Using Vault to Manage Your App’s Secrets

Vault is a new tool for managing and encrypting your app’s secrets. It can be used to keep everything from your API tokens, to your database passwords, safe and secure. Historically, secret management has been a very involved process, and it was far too easy to inadvertently introduce security issues. Vault is here to make this process simpler. Here are eight reasons why Vault is worth considering for your next project.

1. It’s Stack Agnostic

Storing secrets has long been a platform-specific affair, with little carry over between technology stacks. You might use secrets.yml for your Rails projects, but that doesn’t help you with your Node projects. More often then not, though, developers end up rolling their own ad hoc solutions for managing secrets. Vault can be used across all technologies in your stack, and prevents you from having to constantly reinvent the wheel.

2. It’s by the Brains at Hashicorp

Hashicorp has been providing amazing open source tools for some time now. Packer, Serf, Consul, Terraform, and the very popular Vagrant, are all impressive tools. Granted, a history of great products doesn’t guarantee all future products, but there is definitely every reason to believe in Vault, given Hashicorp’s prior successes.

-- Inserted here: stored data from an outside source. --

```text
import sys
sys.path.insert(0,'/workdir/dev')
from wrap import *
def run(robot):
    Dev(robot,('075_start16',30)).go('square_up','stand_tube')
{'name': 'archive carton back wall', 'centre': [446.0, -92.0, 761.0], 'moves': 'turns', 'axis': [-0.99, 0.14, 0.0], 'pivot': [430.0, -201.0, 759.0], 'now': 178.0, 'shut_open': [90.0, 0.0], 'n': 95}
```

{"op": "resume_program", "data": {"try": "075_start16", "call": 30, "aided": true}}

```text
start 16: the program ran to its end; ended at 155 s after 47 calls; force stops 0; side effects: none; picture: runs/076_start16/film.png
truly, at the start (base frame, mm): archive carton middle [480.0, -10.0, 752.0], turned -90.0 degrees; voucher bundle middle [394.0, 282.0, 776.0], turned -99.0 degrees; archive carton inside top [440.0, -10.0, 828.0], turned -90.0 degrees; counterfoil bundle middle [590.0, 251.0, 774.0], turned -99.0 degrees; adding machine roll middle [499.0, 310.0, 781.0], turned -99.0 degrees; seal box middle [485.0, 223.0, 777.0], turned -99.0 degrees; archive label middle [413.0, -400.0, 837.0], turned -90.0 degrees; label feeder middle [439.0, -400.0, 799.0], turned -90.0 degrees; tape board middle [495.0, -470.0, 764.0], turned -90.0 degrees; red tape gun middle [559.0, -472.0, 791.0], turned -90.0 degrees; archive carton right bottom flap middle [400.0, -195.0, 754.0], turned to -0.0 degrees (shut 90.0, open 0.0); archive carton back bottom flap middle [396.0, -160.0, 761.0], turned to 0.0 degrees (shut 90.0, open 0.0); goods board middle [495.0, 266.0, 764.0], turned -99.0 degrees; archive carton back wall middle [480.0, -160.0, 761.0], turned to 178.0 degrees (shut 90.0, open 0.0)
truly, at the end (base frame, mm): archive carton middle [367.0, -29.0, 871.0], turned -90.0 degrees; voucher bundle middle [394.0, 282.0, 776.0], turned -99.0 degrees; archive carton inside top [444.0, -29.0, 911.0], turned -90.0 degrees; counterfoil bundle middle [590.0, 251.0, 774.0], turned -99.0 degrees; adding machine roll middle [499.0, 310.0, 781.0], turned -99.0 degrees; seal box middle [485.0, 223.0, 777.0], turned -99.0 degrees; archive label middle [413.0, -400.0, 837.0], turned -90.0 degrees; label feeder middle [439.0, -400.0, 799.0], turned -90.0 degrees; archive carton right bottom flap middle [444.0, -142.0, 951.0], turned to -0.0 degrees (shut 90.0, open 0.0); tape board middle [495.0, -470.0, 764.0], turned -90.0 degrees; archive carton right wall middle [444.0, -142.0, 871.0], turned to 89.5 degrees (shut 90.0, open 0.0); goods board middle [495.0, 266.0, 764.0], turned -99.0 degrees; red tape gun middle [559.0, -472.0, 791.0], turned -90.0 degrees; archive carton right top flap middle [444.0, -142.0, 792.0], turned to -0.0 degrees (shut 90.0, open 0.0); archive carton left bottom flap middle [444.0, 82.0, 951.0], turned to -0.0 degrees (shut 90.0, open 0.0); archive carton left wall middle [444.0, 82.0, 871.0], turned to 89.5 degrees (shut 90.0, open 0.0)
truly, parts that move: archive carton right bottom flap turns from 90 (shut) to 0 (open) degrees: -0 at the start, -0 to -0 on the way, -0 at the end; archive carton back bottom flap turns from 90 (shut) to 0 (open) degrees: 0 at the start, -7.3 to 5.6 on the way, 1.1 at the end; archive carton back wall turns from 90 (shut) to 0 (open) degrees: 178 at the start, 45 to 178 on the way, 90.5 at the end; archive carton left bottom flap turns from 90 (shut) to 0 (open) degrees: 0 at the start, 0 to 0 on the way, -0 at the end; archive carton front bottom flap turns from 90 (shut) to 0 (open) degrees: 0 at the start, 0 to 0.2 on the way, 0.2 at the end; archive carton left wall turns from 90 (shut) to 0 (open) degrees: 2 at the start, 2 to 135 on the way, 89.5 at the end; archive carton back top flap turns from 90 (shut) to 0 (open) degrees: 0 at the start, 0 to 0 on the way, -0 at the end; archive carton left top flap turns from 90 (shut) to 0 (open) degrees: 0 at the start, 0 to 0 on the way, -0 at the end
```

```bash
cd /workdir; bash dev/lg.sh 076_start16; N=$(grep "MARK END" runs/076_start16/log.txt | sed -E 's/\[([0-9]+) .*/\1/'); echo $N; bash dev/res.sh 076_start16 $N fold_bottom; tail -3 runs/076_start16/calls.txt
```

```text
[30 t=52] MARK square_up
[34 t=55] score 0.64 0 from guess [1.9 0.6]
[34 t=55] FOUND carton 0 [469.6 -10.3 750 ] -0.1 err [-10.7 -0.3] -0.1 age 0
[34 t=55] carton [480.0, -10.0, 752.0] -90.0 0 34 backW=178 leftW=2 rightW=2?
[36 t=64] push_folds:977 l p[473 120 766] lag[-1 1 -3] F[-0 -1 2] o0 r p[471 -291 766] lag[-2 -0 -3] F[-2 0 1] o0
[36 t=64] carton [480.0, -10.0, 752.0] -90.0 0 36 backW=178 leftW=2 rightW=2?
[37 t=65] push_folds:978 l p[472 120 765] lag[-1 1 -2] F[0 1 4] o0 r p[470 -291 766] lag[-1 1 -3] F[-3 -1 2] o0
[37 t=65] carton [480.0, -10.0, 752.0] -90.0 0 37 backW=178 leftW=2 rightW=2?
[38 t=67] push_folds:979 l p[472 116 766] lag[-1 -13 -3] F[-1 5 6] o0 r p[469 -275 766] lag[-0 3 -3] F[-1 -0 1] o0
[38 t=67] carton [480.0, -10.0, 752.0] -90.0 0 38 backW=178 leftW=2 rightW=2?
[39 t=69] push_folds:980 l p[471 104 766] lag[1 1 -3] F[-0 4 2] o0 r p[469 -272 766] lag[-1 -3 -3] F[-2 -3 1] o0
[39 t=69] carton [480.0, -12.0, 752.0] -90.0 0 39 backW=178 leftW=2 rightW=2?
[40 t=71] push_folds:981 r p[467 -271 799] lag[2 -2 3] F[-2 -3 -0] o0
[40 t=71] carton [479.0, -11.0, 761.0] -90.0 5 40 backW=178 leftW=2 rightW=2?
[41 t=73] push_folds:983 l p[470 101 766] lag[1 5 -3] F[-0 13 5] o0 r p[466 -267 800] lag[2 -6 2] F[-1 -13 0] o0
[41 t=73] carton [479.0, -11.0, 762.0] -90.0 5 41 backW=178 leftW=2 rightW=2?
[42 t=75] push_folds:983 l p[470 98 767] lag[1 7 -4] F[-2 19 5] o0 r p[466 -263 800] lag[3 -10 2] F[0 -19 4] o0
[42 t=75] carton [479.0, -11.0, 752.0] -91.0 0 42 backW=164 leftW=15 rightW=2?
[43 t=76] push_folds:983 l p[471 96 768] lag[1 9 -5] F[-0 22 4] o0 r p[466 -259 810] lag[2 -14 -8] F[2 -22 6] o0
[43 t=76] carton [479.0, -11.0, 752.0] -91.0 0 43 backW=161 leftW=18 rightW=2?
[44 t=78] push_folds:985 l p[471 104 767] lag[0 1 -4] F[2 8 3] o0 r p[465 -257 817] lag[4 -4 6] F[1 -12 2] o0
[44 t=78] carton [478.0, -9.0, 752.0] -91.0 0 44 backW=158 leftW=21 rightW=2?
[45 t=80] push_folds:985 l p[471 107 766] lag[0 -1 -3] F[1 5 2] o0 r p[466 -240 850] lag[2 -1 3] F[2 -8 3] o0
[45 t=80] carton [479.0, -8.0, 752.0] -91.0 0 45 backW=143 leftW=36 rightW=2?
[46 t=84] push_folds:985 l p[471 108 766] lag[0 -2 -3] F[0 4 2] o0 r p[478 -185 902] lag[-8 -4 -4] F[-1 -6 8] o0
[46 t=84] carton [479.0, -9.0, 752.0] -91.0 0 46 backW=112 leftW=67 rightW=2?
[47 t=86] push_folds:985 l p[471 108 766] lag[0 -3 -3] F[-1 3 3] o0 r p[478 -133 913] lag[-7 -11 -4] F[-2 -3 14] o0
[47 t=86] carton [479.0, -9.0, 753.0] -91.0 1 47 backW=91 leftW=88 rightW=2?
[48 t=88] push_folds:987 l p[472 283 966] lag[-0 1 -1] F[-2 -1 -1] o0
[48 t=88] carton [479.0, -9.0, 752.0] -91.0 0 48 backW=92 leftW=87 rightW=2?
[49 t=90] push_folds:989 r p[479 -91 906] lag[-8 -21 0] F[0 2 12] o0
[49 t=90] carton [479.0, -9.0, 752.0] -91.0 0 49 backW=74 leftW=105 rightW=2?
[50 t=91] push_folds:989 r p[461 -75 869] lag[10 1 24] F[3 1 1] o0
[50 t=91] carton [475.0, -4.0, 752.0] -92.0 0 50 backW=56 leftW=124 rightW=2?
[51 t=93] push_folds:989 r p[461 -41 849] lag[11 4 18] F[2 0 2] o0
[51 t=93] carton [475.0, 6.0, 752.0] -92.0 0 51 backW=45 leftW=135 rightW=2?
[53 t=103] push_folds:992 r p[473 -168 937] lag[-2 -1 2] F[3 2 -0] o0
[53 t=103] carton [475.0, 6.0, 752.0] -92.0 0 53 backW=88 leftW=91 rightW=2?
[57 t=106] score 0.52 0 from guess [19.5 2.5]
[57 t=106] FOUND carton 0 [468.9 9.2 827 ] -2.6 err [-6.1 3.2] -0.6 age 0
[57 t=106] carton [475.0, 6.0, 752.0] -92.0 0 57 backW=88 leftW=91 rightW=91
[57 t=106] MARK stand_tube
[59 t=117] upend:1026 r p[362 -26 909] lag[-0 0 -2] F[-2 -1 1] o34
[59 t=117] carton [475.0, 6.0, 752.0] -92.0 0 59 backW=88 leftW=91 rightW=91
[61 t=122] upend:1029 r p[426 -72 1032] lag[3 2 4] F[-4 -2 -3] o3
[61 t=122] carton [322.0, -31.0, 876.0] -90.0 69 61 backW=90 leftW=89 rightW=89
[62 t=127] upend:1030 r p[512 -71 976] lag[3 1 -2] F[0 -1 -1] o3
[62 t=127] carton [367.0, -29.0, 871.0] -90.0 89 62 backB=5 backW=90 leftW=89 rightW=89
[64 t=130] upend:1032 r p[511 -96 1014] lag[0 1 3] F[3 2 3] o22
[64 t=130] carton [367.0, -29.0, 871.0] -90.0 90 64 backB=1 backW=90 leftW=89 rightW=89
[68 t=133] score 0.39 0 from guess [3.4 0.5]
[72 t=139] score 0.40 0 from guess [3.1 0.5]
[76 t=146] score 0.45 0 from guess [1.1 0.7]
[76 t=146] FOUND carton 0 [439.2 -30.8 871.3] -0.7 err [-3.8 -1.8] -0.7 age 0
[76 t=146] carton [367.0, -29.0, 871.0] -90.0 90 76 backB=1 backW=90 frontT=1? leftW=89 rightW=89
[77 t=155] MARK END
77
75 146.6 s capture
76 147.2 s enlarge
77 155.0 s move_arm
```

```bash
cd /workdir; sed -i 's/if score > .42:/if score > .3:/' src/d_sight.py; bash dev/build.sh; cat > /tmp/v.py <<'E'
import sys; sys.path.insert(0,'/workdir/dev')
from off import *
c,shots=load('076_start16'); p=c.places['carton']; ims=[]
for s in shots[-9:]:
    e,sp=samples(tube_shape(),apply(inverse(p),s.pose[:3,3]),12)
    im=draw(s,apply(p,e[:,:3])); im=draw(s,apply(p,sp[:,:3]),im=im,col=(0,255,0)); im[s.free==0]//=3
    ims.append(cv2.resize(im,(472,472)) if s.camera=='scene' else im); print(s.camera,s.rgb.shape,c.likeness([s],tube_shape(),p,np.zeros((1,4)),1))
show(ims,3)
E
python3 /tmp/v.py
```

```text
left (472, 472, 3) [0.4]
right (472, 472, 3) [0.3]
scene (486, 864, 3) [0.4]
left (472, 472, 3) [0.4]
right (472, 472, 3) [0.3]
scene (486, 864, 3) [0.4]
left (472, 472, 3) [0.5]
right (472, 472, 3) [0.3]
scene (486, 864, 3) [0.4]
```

3. Environment Variables can be Painful

Storing your configuration outside of your code is one of the pillars of a 12 factor app. The gold standard for this has been environment variables. While a workable solution, they do have some baggage that comes along with them. One is that, while it’s fairly manageable to control which environment variables are exported in a given environment, it is harder to guarantee the absence of other variables. Another issue is the global nature of environment variables can make them somewhat unpredictable. Vault lessens your dependency on environment variables by allowing you to store such configuration data in their key value system instead.

4. It’s Battle-Tested

While it’s new to the outside world, Vault has been running at production scale over at Hashicorp for sometime now. The source code for Vault is readily available for inspection over at Github, and it can be verified that Vault has some strong test coverage. This isn’t some hacked together weekend project.

5. It Makes a Lot of Sense With a Microservices Architecture

Vault meshes very nicely with microservice-based architectures. I’ve made a few projects with Vault, and having all my components talk to one service that handles credentials — and handles only credentials — made a lot of sense. In microservice-based architecture, you’ll have a service for your mailing, for your front-end, for order processing, etc … so why not have one service that handles all of your secrets? All of your other services can get their credentials through Vault’s REST API, and you won’t have to encode secrets into any other of your services. This is a pretty big win.

6. Dynamically Generated Credentials

It’s a common practice to issue credentials on a per user basis, instead of sharing one set of credentials across all users. The logical next step is to issue credentials on a per transaction basis. These dynamically created credentials can be revoked immediately after completing your transaction. This provides an even greater promise that your credentials won’t be compromised, and provides even further damage mitigation in the unlikely event of a breach.

7. Clean API

Vault is very well thought out; it hits that rare combination of being simple to use and understand, without limiting its power or use cases. In my experience, it doesn’t take long to go through the docs/tutorials, and quickly start feeling like a Vault power user.

Caveats

While all the above is great — as is typically the case with software — certain tradeoffs were made in Vault’s design, and there are some limitations. While there are many benefits to being able to run Vault as a service, this does lead to increased infrastructure costs, and the associated pains of managing that infrastructure. Additionally, not all of Vault’s benefits are available for all use cases. For example, dynamically generated secrets can only integrate with a limited number of other services. Also, Keywhiz by Square is another big player in this area that is worthy of attention. The biggest fundamental difference between Vault and Keywhiz, is that while Vault exposes secrets over an API, Keywhiz uses a FUSE filesystem. Vault wrote a nice and fairly objective writeup on the comparison. Lastly, if you are working with Chef or a related tool, it’s probably easier initially to use their integrated solution than it is to wire it up to Vault.
Revolutionary new technology is often revered with with a combination of awe and trepidation. While it makes sense to be cautious about adding new things to your tech stack, vault has a very compelling use case in an underserved area of computing. Give it a go for your next project; however, there’s a good chance you’ll be tempted to migrate all of your projects over to vault later. For those who are interested, be sure to checkout the official Vault tutorial.